Ed è proprio questo che sembra non si riesca a comprendere… o, forse, non si voglia comprendere, ultima forma, disperata quanto testarda, di opposizione (confinata alla Tuscia) alla politica di Renzi che ha aperto questa nuova fase.
È vero che la provincia di Viterbo è rimasta indietro su questo terreno; ma ciò è accaduto proprio perché all’interno del partito democratico c’è chi si adopera perché il futuro non arrivi.
Alle elezioni europee le percentuali di consenso del partito democratico nella Tuscia sono state più o meno allineate a quelle nazionali; segno che laddove il partito democratico diventa protagonista di una azione politica chiara, diviene maggioranza, senza bisogno di scomodare i fossili delle balene bianche…
E, infine, dobbiamo anche dire con estrema chiarezza che è completamente sbagliato valorizzare, quale esempio delle virtù del trasversalismo (!), l’immagine dell’attuale amministrazione di Viterbo città.
Nel capoluogo, una alleanza evidentemente oltre i confini del centro sinistra ha vinto delle elezioni che si sarebbero probabilmente vinte comunque, atteso che le stava perdendo la destra.
Ma, ciò posto, declinare, oggi, questa esperienza amministrativa come l’esempio cui ispirarsi altrove non solo è sbagliato, ma lascia quasi sbalorditi!
Quella esperienza è ben lungi dal bastare a se stessa, e sta producendo una amministrazione per nulla all’altezza di quello che i cittadini si aspettavano da noi.
E, semmai, proprio quel civismo, particolarmente diviso al suo interno, e la corrente del partito democratico che sta governando in solitudine e senza condivisione la città ha bisogno – se riesce ad accorgersene – che il partito democratico (quello di Renzi, per capirci…) sia il laboratorio che esprima una proposta e una attività di governo finalmente all’altezza delle aspettative… prima che sia troppo tardi, e che siano tumulate le speranze dei progressisti del capoluogo per qualche altro decennio.

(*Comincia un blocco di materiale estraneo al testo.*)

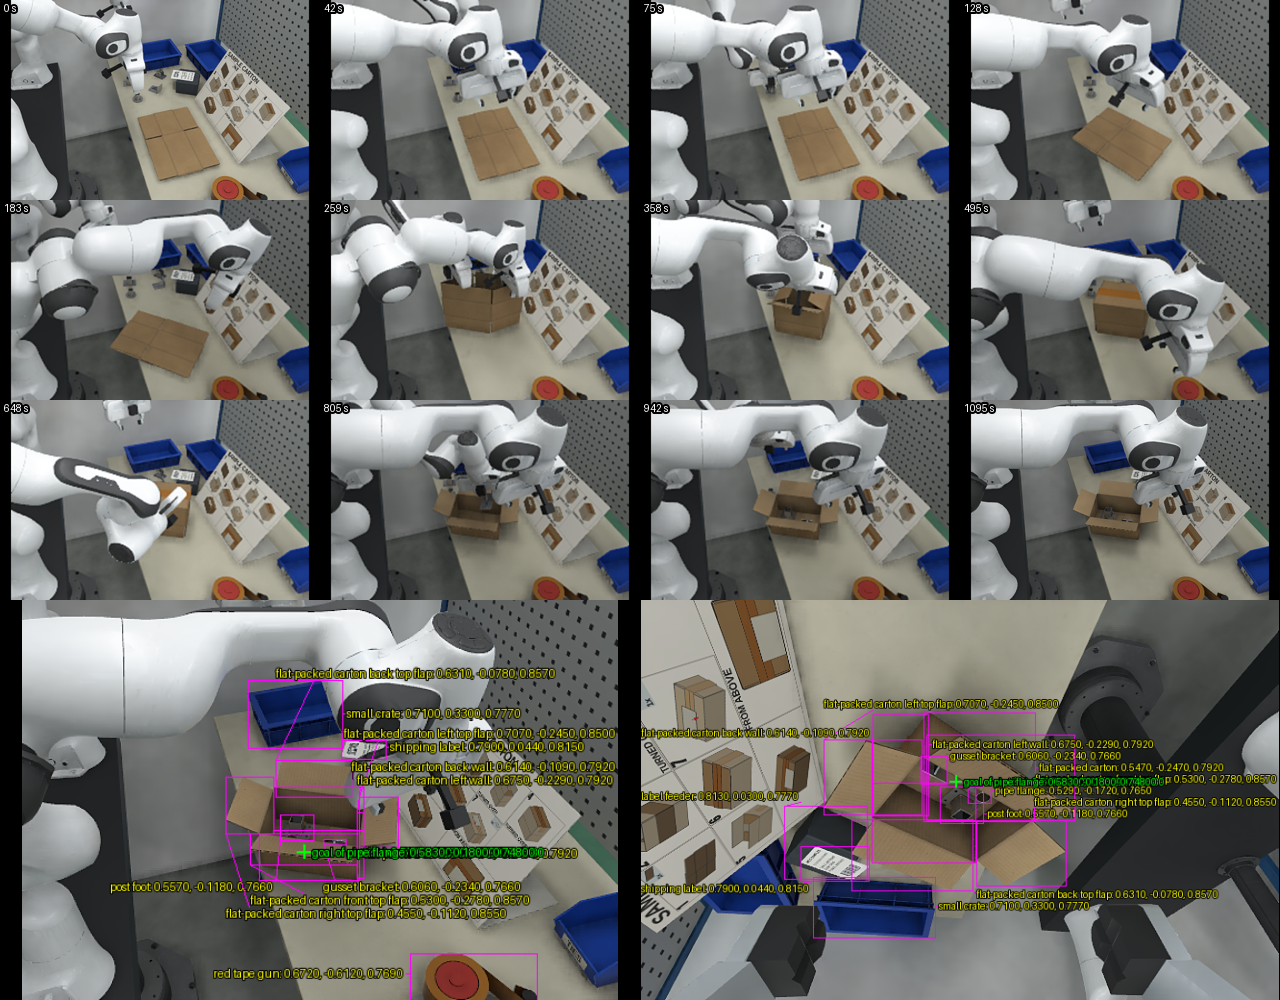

Ora, sia chiaro, peraltro, noi non siamo affatto contrari a che i mondi del civismo concorrano agli obiettivi del partito democratico, sui singoli territori; ma nella chiarezza, perché si governa o si fa opposizione insieme, senza trasformismi.
E, infine, ancora una volta, ha ragione il circolo di Orte.
Dopo questa tornata elettorale si dovrà avviare, senza altri ritardi, un “percorso di bonifica”, che permetta finalmente al partito democratico di questa provincia di realizzare quel “futuro” della politica che nel resto del paese è già “presente”, dall’epoca dell’ultimo congresso; perché il senso del nostro impegno nel partito democratico (e proprio da quel congresso) è non permettere, per quanto in nostro potere, che nella Tuscia si sprechi questa opportunità.